Esta casa deixada a meio num estado simultâneo de
desconstrução e obra, congelada num impasse entre o
passado e a ideia de um futuro eminente, levanta a questão
da transição. Por um lado, as paredes contam-nos os
estágios da construção (vida): ora nos contam a história
de uma casa senhorial de alto pé direito e divisões grandes
forradas a padrões e cores; ora o declínio e a realidade
física da dor através dos vestígios das demolições; ora
ainda de um progresso levantado por novas técnicas
construtivas (paredes de gesso), ainda que adiado pela
crise.
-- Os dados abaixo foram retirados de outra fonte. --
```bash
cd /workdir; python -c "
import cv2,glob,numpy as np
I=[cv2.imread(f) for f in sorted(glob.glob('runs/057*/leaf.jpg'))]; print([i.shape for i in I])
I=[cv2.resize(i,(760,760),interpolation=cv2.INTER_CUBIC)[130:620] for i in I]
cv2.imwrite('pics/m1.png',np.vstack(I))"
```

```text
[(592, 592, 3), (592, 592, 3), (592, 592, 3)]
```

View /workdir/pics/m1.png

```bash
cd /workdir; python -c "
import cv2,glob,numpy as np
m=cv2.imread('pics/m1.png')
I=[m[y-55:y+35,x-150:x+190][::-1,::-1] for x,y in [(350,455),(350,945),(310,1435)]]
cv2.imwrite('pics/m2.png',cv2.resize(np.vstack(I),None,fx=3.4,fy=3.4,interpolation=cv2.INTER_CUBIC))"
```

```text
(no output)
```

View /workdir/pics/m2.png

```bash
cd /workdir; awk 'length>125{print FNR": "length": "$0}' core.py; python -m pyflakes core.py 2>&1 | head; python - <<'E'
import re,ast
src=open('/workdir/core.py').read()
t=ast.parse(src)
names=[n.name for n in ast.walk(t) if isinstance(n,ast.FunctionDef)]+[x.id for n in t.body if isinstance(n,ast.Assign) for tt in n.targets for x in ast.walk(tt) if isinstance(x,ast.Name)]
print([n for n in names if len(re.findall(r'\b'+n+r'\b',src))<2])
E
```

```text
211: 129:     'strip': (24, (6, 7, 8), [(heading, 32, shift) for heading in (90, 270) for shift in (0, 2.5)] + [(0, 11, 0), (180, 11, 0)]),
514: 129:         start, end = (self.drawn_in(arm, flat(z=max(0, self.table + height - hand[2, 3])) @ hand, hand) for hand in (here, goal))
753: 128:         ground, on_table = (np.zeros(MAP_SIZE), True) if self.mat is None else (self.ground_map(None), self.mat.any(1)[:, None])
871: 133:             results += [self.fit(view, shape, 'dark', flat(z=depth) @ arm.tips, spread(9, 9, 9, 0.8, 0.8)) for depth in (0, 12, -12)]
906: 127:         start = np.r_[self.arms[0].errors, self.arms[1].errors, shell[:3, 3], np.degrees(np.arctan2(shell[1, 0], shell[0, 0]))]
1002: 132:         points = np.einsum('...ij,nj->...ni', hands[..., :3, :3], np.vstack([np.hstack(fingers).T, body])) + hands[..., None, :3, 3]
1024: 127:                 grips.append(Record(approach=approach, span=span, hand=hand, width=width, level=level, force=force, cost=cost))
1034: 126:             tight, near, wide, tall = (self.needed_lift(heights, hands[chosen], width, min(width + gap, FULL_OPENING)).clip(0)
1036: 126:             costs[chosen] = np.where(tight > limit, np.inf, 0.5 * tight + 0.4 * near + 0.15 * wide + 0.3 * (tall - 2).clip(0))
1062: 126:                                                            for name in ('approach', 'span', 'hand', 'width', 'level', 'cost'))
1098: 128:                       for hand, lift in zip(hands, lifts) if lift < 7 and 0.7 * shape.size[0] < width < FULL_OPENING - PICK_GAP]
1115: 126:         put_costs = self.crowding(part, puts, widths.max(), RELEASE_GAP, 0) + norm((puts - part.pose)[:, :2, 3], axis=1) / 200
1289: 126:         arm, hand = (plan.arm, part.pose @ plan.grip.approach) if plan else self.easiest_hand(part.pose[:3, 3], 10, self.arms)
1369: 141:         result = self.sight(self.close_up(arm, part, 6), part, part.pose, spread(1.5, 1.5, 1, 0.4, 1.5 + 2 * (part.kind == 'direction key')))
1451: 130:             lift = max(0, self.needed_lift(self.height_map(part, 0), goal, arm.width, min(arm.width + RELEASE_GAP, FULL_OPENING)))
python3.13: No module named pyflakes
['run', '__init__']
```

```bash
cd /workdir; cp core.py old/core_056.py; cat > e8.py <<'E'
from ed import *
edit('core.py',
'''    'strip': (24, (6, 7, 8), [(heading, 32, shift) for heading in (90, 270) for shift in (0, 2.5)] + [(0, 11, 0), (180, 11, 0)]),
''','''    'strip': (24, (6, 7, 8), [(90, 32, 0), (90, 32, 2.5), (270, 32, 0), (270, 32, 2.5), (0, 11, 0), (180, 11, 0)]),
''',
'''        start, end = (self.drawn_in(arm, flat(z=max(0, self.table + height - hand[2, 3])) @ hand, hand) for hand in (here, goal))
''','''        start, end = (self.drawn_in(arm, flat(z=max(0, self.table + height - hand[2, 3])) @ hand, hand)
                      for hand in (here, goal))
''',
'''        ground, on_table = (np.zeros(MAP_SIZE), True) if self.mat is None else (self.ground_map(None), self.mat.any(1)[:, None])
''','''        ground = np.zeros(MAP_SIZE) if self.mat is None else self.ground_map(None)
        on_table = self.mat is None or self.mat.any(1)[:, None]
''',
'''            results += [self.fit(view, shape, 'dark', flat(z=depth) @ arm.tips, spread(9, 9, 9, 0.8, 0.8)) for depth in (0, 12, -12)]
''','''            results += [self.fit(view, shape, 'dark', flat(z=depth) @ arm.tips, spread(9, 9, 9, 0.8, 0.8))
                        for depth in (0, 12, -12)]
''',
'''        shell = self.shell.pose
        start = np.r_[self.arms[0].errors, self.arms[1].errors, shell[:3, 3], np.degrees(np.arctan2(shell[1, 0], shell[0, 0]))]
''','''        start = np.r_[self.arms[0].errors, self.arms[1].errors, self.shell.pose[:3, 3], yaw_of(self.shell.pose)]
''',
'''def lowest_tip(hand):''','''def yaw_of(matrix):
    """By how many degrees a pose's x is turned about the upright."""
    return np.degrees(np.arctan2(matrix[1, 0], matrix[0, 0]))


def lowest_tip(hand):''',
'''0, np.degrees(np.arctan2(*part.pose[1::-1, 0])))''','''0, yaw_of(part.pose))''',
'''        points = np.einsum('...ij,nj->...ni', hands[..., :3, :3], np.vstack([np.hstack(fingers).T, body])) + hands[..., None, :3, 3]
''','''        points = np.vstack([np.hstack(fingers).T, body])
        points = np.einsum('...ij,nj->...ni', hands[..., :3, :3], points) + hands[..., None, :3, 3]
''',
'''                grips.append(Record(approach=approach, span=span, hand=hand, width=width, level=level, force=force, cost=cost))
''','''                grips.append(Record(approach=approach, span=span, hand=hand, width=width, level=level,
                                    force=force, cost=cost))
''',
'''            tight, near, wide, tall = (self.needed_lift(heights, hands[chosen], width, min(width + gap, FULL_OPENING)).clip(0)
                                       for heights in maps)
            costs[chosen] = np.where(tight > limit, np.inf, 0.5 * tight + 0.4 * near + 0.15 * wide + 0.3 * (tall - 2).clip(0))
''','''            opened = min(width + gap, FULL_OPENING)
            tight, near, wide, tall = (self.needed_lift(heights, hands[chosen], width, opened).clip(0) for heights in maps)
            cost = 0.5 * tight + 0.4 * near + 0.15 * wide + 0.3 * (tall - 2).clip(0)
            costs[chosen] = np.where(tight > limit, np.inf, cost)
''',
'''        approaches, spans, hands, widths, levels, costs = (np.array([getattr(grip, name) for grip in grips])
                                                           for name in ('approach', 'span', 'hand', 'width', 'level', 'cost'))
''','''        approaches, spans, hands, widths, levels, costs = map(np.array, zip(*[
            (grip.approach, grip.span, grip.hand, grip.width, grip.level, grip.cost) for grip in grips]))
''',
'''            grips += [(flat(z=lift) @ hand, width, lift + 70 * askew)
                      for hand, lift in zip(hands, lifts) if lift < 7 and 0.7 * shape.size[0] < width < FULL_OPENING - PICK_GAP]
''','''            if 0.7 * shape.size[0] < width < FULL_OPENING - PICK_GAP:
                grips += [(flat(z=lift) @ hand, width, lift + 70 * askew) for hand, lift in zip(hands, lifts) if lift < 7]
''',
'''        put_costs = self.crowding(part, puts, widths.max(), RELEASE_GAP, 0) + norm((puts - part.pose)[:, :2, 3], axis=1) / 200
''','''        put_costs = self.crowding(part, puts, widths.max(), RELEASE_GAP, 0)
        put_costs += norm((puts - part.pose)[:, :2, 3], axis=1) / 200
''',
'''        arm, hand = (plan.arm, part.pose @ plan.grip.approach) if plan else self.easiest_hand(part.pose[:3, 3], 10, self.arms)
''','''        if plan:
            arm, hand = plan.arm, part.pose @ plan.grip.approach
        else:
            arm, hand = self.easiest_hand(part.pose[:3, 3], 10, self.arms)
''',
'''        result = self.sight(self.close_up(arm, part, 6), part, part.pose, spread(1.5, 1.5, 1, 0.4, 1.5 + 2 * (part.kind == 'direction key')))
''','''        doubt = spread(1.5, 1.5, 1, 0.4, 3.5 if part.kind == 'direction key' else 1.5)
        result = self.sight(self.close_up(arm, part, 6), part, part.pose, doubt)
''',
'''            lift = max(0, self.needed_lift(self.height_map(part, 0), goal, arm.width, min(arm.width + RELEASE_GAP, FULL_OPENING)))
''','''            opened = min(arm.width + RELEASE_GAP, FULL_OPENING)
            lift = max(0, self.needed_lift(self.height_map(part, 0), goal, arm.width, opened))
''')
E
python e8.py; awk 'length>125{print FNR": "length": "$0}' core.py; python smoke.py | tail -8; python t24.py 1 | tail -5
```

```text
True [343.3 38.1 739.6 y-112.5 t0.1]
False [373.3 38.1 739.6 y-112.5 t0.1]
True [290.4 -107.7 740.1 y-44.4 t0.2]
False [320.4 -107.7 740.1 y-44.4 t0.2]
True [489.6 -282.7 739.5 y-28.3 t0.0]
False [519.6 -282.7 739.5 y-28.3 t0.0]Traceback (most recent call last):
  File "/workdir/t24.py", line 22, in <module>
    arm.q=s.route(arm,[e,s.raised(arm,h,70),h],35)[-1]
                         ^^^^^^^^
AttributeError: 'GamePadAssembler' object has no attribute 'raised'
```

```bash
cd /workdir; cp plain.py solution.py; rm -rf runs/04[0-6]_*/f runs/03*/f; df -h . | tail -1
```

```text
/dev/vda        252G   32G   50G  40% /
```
Por outro, a própria organização espacial da casa que
devido ao seu esventramento se vê ausente de quaisquer
vãos, anula a noção de transição sequencial promovendo
relações anacrónicas entre os vários momentos de
intervenção na casa.
Deste aparato temporal que resulta da sobreposição dos
diferentes níveis de intervenção na casa, que sugerem uma
luta constante com as contingências da vida, poderemos
fazer a ponte para uma continuidade de Cândido, ou o
Optimismo*, colocando-nos outra vez no jardim que
deve ser cultivado, como escreveu Voltaire. A partir
daqui, poderemos encarar a ruína como o espírito de um
momento de contemplação onde, como Jano, olharemos
para o passado e o futuro ao mesmo tempo, e assim, tanto
as paredes antigas como as paredes lançadas servirão de
mote para nos fazer pensar que será talvez na transição
que nos devemos fixar.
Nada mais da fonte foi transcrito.